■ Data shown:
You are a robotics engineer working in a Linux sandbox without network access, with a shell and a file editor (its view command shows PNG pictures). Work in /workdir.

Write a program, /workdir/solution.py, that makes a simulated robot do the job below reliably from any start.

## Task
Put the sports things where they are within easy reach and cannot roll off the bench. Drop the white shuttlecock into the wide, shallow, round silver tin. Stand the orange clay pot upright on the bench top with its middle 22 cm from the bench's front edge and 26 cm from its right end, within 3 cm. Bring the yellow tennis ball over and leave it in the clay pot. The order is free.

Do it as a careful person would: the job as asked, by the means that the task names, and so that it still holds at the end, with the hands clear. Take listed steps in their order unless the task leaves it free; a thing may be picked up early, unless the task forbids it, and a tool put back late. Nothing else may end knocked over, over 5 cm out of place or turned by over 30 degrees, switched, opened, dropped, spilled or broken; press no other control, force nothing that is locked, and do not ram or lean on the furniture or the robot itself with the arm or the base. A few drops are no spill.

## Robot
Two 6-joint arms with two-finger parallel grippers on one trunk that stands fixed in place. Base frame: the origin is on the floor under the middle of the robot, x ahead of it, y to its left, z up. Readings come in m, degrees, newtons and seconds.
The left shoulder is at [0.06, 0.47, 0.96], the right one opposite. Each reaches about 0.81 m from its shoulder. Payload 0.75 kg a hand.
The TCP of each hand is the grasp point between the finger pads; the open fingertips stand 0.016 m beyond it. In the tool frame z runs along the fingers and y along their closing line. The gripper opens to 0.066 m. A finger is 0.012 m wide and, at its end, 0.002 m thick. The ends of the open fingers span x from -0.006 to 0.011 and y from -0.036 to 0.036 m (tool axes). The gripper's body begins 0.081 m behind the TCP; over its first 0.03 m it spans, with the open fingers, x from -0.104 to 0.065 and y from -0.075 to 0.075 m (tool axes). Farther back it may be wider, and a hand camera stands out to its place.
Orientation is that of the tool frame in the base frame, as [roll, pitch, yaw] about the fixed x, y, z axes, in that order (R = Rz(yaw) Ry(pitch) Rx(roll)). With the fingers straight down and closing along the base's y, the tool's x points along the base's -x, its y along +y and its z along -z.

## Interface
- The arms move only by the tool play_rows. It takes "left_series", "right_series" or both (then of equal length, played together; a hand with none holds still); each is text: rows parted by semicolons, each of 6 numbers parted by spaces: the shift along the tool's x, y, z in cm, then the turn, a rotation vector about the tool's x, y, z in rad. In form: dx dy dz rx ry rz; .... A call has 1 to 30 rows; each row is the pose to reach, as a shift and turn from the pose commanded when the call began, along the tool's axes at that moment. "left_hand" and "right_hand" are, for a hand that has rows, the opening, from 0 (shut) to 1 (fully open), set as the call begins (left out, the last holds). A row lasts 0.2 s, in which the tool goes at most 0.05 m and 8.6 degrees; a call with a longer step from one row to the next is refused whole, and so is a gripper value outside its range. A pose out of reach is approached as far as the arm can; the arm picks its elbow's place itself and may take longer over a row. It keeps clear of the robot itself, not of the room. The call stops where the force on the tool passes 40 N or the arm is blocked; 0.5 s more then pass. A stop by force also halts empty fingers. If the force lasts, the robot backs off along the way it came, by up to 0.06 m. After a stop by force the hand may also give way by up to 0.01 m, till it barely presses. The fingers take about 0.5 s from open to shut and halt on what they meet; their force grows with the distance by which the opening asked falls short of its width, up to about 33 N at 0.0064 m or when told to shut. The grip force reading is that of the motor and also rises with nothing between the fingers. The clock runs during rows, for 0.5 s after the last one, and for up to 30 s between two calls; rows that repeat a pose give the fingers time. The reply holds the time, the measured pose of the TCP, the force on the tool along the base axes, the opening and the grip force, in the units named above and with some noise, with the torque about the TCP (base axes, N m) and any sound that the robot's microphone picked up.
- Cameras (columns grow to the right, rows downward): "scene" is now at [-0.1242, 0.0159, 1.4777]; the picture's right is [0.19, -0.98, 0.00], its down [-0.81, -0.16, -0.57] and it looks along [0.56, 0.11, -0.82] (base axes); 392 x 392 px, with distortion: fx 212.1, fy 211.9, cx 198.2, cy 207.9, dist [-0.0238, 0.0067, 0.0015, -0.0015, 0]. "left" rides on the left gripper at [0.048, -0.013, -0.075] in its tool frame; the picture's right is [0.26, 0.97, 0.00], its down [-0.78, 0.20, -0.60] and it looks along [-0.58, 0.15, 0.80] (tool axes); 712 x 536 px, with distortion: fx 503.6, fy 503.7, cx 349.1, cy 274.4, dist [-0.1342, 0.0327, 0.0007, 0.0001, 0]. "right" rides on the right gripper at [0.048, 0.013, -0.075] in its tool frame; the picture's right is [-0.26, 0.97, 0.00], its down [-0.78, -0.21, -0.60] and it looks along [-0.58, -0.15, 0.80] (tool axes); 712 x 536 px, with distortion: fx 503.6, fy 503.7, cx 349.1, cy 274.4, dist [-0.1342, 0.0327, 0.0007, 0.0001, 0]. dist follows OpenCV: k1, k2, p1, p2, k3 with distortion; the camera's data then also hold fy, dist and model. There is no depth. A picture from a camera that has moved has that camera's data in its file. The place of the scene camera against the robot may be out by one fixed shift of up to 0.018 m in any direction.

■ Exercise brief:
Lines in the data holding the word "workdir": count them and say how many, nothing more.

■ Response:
2